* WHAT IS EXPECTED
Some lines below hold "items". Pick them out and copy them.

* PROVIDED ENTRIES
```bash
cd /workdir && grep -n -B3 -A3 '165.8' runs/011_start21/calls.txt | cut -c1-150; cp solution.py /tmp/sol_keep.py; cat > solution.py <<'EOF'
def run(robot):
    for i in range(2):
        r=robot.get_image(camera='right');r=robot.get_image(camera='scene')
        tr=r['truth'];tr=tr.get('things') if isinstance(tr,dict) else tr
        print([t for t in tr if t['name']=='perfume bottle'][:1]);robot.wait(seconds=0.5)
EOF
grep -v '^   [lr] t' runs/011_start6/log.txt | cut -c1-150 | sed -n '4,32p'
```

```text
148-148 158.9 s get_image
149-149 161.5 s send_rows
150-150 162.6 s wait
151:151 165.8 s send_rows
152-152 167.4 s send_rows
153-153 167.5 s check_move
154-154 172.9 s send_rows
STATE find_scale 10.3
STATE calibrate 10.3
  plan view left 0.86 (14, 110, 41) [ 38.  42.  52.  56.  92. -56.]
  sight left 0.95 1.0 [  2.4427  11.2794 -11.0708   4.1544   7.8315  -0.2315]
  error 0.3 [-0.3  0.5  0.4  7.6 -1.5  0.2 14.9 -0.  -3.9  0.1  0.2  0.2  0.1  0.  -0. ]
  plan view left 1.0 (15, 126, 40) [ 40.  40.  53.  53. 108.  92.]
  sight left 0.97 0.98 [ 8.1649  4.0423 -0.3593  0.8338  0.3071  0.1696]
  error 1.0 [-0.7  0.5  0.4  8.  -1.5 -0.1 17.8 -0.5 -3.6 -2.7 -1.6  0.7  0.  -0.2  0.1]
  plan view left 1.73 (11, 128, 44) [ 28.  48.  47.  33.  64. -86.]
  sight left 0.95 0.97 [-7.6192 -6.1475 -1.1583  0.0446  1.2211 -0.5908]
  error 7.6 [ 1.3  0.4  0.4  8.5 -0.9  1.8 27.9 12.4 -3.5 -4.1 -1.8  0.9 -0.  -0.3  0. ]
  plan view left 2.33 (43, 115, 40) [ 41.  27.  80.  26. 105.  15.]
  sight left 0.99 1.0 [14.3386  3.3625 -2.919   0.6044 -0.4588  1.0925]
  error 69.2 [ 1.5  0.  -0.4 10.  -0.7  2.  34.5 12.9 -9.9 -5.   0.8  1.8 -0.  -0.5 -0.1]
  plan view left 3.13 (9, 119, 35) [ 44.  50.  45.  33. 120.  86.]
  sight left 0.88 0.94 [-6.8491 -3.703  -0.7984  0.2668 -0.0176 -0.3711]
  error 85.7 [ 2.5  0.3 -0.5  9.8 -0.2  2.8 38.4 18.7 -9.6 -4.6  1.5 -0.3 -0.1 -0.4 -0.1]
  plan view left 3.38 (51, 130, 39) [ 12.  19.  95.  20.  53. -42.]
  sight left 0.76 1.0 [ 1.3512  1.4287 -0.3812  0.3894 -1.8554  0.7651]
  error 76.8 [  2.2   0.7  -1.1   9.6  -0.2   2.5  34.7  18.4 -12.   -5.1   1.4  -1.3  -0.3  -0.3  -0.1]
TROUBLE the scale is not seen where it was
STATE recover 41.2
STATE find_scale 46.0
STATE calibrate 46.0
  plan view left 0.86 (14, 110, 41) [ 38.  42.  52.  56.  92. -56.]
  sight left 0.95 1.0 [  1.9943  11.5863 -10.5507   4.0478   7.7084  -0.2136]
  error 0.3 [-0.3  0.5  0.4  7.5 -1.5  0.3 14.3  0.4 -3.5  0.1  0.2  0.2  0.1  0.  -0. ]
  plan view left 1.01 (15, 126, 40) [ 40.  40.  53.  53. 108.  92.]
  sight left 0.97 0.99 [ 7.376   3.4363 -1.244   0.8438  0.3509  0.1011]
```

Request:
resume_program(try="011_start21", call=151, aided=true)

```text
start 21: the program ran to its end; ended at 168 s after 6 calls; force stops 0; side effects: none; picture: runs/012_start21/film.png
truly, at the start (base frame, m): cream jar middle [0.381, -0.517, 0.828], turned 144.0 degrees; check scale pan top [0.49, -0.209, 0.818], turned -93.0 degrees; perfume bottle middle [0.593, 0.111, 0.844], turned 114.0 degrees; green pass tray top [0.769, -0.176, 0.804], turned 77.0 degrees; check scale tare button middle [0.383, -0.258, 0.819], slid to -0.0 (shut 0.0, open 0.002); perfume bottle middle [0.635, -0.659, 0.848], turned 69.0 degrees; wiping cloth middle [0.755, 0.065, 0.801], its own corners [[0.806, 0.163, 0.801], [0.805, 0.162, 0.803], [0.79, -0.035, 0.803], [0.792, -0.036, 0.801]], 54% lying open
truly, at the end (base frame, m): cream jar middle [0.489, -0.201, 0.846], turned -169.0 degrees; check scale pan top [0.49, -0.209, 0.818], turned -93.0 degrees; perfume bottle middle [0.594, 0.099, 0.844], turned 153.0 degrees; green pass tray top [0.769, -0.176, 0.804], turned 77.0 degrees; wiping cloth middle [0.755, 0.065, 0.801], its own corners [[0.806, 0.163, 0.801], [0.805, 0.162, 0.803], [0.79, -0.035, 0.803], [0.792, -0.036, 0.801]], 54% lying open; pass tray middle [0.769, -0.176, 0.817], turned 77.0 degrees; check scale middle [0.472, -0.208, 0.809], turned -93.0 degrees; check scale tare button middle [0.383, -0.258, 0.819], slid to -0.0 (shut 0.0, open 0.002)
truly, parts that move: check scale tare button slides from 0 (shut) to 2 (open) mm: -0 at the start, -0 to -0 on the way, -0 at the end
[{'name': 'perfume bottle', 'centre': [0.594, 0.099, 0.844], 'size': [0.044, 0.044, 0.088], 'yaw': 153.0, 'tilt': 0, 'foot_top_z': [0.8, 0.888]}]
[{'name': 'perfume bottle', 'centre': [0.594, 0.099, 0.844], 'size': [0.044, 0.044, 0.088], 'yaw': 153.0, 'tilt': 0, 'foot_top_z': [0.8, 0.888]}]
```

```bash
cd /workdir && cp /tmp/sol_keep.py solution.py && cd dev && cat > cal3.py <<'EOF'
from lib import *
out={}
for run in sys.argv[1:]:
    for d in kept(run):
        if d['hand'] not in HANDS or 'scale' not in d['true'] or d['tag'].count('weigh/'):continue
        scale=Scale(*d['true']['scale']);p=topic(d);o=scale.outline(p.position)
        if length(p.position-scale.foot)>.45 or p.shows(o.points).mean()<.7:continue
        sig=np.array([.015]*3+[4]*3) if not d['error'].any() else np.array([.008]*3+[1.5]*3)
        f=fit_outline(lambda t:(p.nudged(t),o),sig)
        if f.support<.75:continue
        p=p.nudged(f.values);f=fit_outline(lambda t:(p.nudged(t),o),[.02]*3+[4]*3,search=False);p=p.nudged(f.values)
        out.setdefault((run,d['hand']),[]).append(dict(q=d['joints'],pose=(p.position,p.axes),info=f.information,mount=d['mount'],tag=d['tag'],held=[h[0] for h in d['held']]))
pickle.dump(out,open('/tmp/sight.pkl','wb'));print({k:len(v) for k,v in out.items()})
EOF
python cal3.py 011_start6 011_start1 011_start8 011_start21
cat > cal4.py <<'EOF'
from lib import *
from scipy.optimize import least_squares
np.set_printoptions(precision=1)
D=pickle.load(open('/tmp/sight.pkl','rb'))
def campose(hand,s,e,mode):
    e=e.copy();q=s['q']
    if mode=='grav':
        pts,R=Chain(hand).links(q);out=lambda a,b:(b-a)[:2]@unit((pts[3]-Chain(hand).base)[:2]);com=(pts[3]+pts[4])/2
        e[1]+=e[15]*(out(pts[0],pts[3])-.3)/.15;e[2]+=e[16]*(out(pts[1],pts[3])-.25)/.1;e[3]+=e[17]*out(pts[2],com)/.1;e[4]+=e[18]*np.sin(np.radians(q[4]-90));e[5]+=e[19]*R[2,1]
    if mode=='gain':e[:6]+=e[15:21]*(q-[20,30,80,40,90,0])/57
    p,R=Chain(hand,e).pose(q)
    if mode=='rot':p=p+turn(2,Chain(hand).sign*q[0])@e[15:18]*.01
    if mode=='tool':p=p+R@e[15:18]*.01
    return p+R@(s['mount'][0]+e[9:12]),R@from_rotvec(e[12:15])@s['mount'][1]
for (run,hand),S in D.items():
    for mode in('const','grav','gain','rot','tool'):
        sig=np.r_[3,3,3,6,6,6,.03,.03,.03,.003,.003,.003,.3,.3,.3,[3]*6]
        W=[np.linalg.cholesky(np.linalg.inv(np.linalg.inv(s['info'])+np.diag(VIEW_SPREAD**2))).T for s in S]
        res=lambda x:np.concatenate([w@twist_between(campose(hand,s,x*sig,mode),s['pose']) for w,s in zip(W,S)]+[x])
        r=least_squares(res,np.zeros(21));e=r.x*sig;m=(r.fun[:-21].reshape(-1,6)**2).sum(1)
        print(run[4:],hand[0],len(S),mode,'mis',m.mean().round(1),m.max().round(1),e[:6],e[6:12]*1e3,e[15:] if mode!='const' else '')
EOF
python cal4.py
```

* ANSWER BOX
pickle.dump(out,open('/tmp/sight.pkl','wb'));print({k:len(v) for k,v in out.items()})
for (run,hand),S in D.items():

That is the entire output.